Este é um livro de onde é impossível não retirar uma leitura politíca. E não se pense que é um livro de elogio ao voto em branco. Não. Se algo é elogiado neste livro é a celebre máxima do anarquismo – ordem sem coação. Na verdade o livro chega a retrar uma sociedade ideal, plena de entreajuda e solidariedade onde não é necessária a existência de forças da ordem ou de órgãos do estado.
É igualmente impossível não retirar algum paralelismo com a actual conjunta portuguesa, desde a composição do governo de coligação, à democarcia mole e pouco participativa ou ao aproveitamente político por parte dos diversos partidos onde o p.d.e. (partido da esquerda) também não é poupado ao ser o partido que mais se tenta aproveitar do maciço voto em branco.

“ Ao ministro da defesa, um civil que não havia ido à tropa, tinha sabido a pouco a declaração do estado de excepção, o que ele tinha querido era um estado de sitío a sério, dos autênticos, um estado de excepção na mais exacta acepção da palavra, duro.”


Do autor

José Saramago é indubitavelmente um excelente escritor e este livro, mesmo não sendo um dos de eleição da sua obra, vem mais uma vez comprovar isso mesmo. No entanto, vem também demonstrar alguma incoerência no seu percurso. O ataque feroz a certas instituições e a criação de um marketing absurdo relativamente à enorme polémica que o livro viria a ter.
Mesmo no próprio livro, o final (que não vou contar) é incoerente face a todo o rumo que a narrativa tinha tomado. Como se o autor tivesse tido medo de chegar ao final óbvio...

“Uivemos, disse o cão.”


Da polémica

A primeira conclusão que se chega ao ler o livro é que muitas criticas inflamadas feitas ao mesmo foram feitas por quem o não leu.
A polémica sobre a democraticidade do voto em branco que chegou a diversas personalidades ou até às sondagens do público, resulta muito mais de declarações feitas pelo autor numa lógica de marketing do que do livro propriamente dito.

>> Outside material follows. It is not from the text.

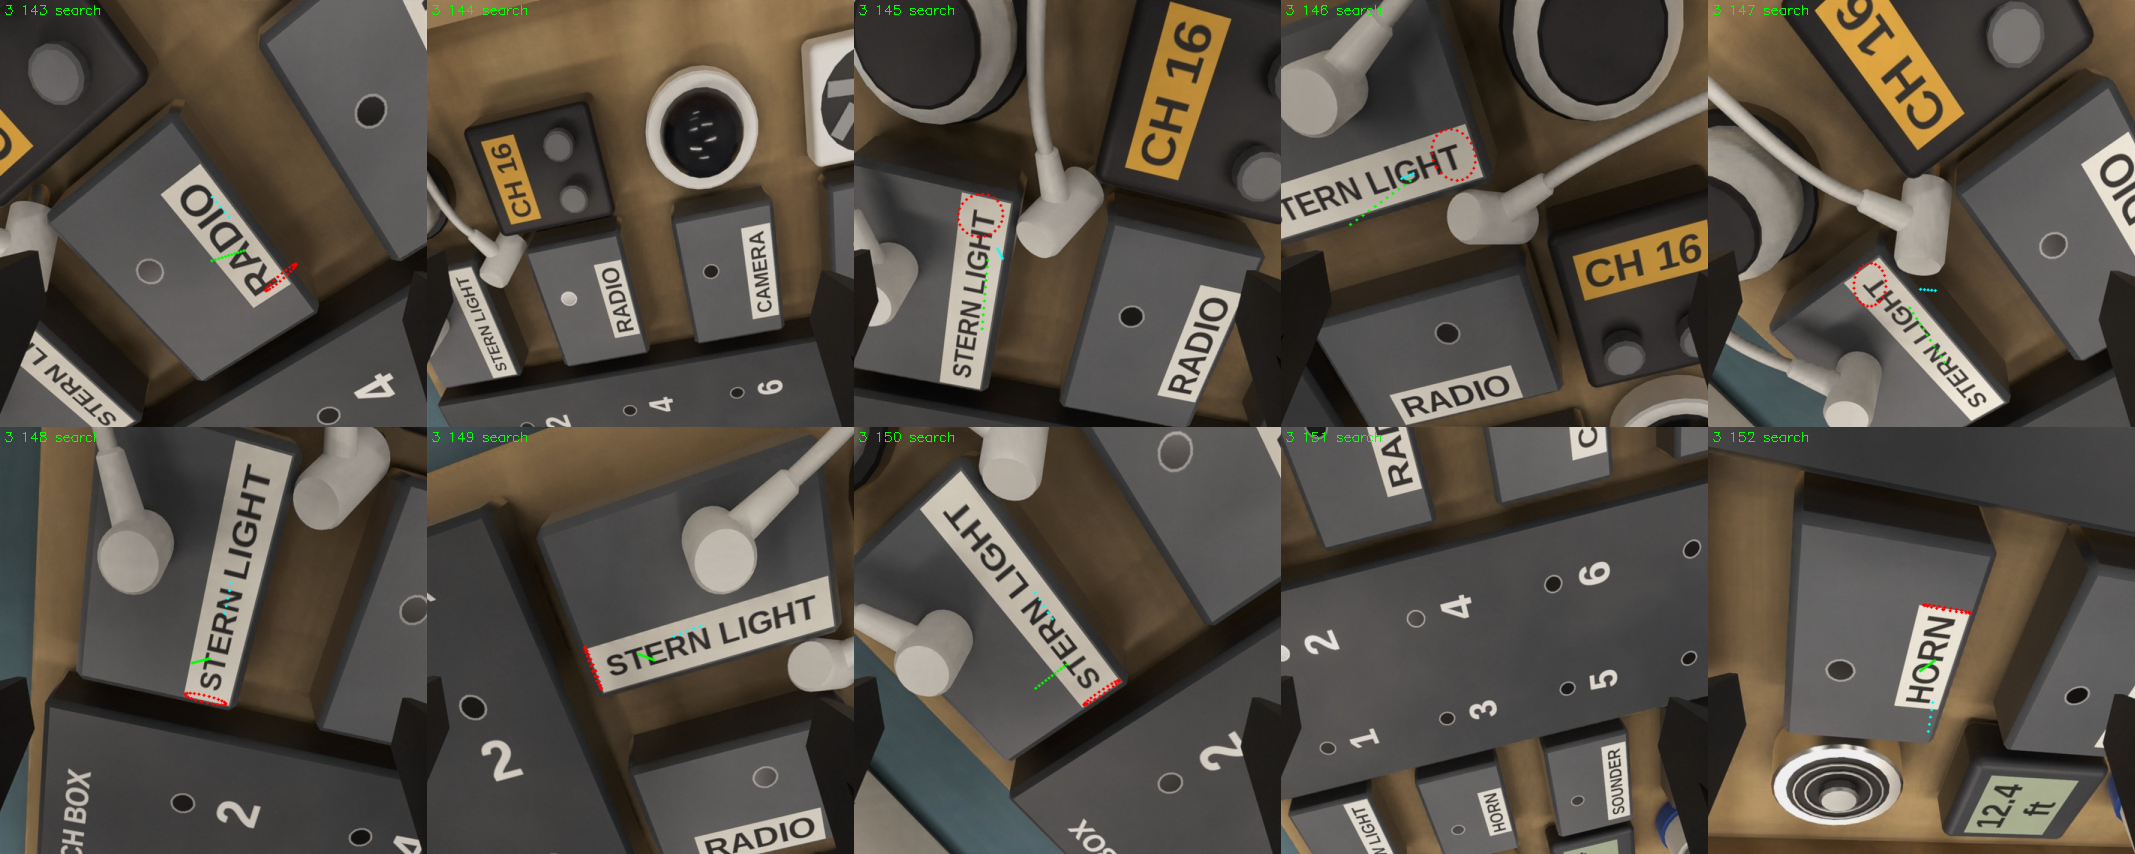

“Passaram os dias, as dificuldades iam em crescendo contínuo, agravavam-se e multiplicavam-se, brotavam debaixo dos pés como tortulhos depois da chuva, mas a firmeza moral da população não parecia inclinada a rebaixar-se nem a renunciaràquilo que achavam justo e que expressara no voto, o simples direito a não seguir nenhuma opinião consensualmente estabelecida.”